One of the open challenges in designing robots that operate successfully in the unpredictable human environment is how to make them able to predict what actions they can perform on objects, and what their effects will be, i.e., the ability to perceive object affordances. Since modeling all the possible world interactions is unfeasible, learning from experience is required, posing the challenge of collecting a large amount of experiences (i.e., training data). Typically, a manipulative robot operates on external objects by using its own hands (or similar end-effectors), but in some cases the use of tools may be desirable; nevertheless, it is reasonable to assume that while a robot can collect many sensorimotor experiences using its own hands, this cannot happen for all possible human-made tools.

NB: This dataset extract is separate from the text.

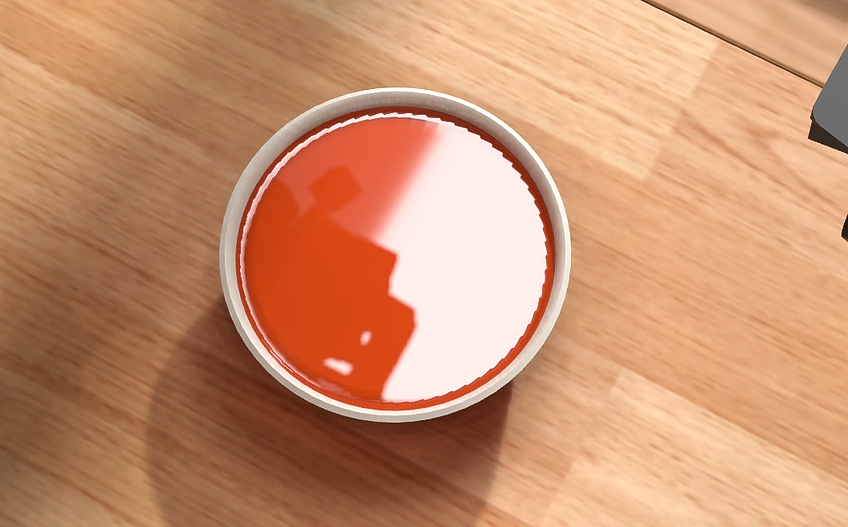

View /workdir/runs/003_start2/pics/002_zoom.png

Therefore, in this paper we investigate the developmental transition from hand to tool affordances: what sensorimotor skills that a robot has acquired with its bare hands can be employed for tool use? By employing a visual and motor imagination mechanism to represent different hand postures compactly, we propose a probabilistic model to learn hand affordances, and we show how this model can generalize to estimate the affordances of previously unseen tools, ultimately supporting planning, decision-making and tool selection tasks in humanoid robots. We present experimental results with the iCub humanoid robot, and we publicly release the collected sensorimotor data in the form of a hand posture affordances dataset.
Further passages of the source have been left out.